Of particular importance in this respect are the collections of microscope slides that Darwin prepared while studying barnacles – his proof to the world that he was not just a naturalist, but also a ‘professional’ zoologist. Of comparable importance in another discipline are the embryological sections cut by F.M. Balfour, Professor of Zoology and author of the influential ‘Manual of Comparative Embryology’ (1881) who pioneered new microscopical techniques, including the development of the microtome for preparing serial sections.

Other items of exceptional historical interest are the beetles thought to have been collected by Darwin whilst an undergraduate at Cambridge; the local Natural History collections of the Reverend Leonard Jenyns, (the man originally chosen as the naturalist for the Beagle voyage, and who subsequently described the Beagle fish) and a set of bird skeletons collected by Alfred Russell Wallace in Indonesia. Wallace was co-originator of the theory of natural selection but, unlike Darwin, he did not enjoy independent wealth. He was obliged to collect specimens for sale. Eighty of them found their way to us.

The primary historical record associated with the collections is contained in seven bound volumes, the ‘Histories’ spanning the tenures of two early superintendents of the Museum, J.W. Clarke (1866-1891) and S.F. Harmer, (1892-1908). These contain all their correspondence and documentation relating to the acquisition and use of the collections, including letters from Darwin, Huxley, Agassiz and Owen.

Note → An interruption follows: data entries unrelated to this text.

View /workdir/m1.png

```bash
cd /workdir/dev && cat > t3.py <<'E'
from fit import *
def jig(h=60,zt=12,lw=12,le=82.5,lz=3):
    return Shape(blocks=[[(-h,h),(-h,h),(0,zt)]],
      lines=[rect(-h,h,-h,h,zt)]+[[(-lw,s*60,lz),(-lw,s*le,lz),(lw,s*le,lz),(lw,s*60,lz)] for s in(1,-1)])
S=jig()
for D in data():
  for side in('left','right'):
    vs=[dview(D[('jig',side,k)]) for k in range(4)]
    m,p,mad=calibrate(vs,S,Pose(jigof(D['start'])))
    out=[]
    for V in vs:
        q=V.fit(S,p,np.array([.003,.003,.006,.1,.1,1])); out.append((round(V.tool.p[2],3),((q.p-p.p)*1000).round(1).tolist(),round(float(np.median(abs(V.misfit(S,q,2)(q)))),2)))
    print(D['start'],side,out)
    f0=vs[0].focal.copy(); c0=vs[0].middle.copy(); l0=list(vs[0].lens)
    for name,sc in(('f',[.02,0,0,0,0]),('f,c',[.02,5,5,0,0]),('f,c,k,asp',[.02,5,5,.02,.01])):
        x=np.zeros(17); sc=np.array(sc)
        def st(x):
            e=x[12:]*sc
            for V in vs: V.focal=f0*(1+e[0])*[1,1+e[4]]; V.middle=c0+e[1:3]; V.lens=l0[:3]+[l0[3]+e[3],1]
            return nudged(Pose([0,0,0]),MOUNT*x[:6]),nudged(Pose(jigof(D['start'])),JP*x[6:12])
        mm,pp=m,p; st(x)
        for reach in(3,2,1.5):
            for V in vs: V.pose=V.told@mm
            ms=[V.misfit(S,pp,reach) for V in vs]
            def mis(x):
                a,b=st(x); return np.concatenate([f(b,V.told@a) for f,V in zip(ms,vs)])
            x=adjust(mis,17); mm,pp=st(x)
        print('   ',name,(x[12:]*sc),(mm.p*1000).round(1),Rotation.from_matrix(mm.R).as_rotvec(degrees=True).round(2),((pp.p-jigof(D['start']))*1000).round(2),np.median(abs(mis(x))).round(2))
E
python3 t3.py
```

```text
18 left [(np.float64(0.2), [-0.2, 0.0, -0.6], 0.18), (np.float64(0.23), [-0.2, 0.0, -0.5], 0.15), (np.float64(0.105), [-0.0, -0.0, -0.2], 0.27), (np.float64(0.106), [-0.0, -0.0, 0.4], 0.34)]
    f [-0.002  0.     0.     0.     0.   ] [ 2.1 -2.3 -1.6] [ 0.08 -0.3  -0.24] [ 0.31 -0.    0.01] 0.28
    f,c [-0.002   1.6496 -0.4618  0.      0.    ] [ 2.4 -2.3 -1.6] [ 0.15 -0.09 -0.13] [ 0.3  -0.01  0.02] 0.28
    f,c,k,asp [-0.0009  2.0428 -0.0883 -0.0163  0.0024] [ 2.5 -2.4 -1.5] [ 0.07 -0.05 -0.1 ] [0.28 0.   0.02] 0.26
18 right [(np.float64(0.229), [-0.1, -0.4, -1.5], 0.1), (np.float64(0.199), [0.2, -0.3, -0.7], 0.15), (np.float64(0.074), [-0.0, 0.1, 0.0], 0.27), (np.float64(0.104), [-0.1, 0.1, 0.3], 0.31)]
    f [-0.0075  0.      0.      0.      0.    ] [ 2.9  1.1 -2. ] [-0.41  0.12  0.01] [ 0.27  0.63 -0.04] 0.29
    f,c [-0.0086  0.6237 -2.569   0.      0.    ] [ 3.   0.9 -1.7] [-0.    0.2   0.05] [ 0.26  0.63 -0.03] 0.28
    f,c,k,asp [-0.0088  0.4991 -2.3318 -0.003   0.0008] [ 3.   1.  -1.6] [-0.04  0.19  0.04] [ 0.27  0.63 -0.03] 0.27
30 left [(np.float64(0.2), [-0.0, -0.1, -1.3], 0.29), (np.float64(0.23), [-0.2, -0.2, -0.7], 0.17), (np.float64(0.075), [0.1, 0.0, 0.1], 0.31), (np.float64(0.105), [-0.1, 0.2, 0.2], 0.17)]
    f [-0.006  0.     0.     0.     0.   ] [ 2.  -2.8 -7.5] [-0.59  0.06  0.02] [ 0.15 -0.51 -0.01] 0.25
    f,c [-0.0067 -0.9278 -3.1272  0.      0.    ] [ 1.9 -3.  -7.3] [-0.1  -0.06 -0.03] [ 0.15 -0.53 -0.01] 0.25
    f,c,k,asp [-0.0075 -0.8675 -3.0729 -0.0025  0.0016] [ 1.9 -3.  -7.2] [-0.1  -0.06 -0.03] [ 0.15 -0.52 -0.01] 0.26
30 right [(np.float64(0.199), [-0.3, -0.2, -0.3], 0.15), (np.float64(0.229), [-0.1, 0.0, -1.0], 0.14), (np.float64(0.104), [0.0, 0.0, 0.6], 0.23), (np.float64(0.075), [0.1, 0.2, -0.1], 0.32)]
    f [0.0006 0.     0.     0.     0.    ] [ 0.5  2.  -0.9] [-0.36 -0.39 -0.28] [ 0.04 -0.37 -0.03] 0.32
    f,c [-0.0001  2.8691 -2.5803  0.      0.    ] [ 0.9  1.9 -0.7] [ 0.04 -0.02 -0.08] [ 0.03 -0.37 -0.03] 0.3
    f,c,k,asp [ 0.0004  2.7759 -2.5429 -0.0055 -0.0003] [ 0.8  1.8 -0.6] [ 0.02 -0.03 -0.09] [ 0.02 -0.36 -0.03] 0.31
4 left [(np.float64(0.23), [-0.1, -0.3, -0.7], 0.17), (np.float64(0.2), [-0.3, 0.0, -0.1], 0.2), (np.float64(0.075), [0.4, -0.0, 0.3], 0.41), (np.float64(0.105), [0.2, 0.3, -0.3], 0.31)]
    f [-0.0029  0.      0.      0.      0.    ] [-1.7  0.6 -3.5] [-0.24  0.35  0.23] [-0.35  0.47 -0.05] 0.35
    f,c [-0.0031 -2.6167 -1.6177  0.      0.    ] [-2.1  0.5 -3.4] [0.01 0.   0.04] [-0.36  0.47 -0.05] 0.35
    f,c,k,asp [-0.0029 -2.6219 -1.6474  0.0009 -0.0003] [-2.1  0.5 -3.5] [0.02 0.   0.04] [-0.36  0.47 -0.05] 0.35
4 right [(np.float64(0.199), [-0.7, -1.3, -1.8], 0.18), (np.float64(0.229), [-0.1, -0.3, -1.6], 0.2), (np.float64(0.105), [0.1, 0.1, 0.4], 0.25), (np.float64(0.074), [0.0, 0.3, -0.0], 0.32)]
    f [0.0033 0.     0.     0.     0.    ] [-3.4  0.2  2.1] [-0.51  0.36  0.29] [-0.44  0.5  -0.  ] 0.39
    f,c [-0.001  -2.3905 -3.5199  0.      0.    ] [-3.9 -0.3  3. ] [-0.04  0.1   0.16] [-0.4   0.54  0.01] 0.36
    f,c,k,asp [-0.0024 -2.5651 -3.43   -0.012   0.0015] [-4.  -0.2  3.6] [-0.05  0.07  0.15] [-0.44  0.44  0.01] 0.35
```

The Museum also holds major archive collections for Strickland and Swainson. Both were great ornithologists, but both were also concerned with much wider issues – the process of biological classification, the rules of nomenclature and the significance of taxonomic structures. William Swainson (1789-1855) promoted the ‘Quinarian system’ of classification which enjoyed a tremendous vogue in the 1830s. Hugh Strickland (1811-1853) rejected this classification, and in 1843 propounded his own theories of classification at the meeting of the BAAS in Cork. He also prompted the BAAS to appoint a committee, which included Darwin, Henslow and Owen, to consider the “rules by which the Nomenclature of Zoology may be established”. The Museum archives contain the annotated manuscript copies for Swainson’s popular science books, and seven volumes of Strickland’s correspondence relating to these interests, as well as his 2 metre hand-drawn wall chart on ‘The Natural Affinities of the Incessorial Birds’. This chart, which was presented at the BAAS meeting, is of particular interest because it presents, not a phylogenetic tree of the type with which we have grown familiar, but a map showing degrees of affinity.

Additional material in the archives includes Strickland’s documentation for his book on “The history, affinities and osteology of the Dodo, Solitaire etc.” (1848, written with A.G. Melville), the manuscript copy of Jenyns volume on the Fishes collected on the Beagle voyage, five volumes of correspondence between Alfred Newton and John Gurney (a founding member of the Norfolk Naturalists Trust), and much correspondence relating to Parrington and other more recent staff of the Museum.

We have photographic material dating from the early part of the 20th century, notably quarter plates taken by Hugh Cott in Africa and Con Benson in Madagascar. Much of this remains to be catalogued and assessed. The Museum also retains a number of 19th century teaching charts (e.g. by Owen, “On the Nature of Limbs”) and German embryological models. We also hold two Death’s Head Hawkmoths collected in George III’s bedroom during his final attack of madness.